The 304 logic in Varnish depends on whether or not any of the relevant headers were altered in vcl_deliver, so in general we can't know until after vcl_deliver if this response will end up as a 304.
To rely on the result from the test304() function, you must not alter either of the following after the call:
req.http.if-modified-since
req.http.if-none-match
Varnish uses the headers of the fetched object (not the copy in resp.http.*) when deciding if it will do a 304, so stripping off resp.http.etag or resp.http.last-modified in vcl_deliver will prevent the client from seeing these, but will not prevent Varnish from serving a 304.
- Prototype
test304()
- Return value
BOOL
- Description
Returns true if this response will end up as a 304. Do not invoke this from outside of vcl_deliver.
- Example
:
- sub vcl_deliver {
- if (test304.test304()) {
set resp.http.foo = "this is a 304";
}
}
The source tree is based on autotools to configure the building, and does also have the necessary bits in place to do functional unit tests using the varnishtest tool.
Usage:
autoreconf -vif
./configure VARNISHSRC=DIR [VMODDIR=DIR]
VARNISHSRC is the directory of the Varnish source tree for which to compile your vmod.
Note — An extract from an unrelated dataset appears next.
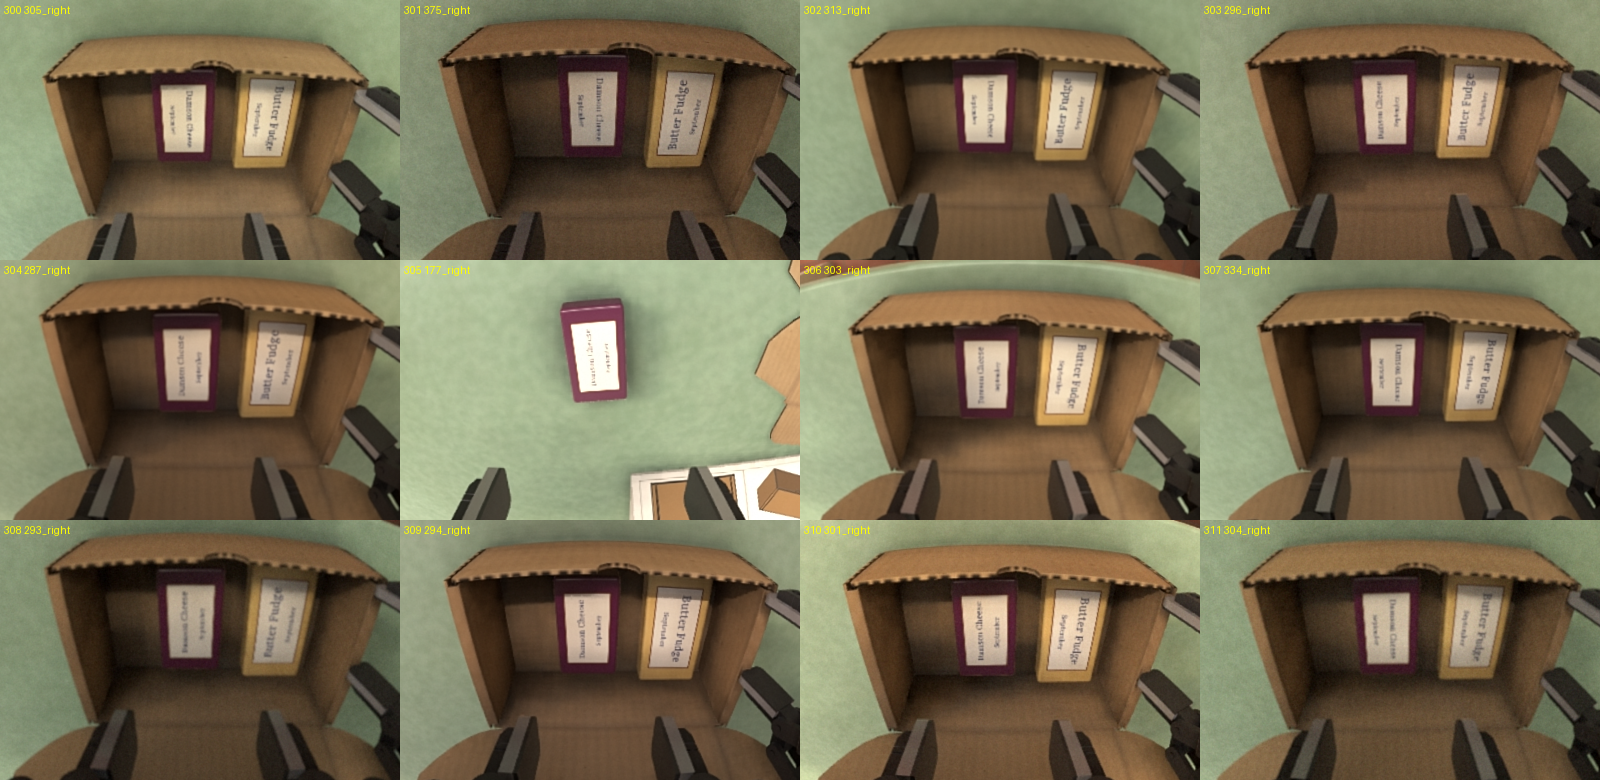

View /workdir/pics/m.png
Both the VARNISHSRC and VARNISHSRC/include will be added to the include search paths for your module.
Optionally you can also set the vmod install directory by adding VMODDIR=DIR (defaults to the pkg-config discovered directory from your Varnish installation).
Make targets:
- make - builds the vmod
- make install - installs your vmod in VMODDIR
- make check - runs the unit tests in
src/tests/*.vtc
This document is licensed under the same license as the libvmod-example project. See LICENSE for details.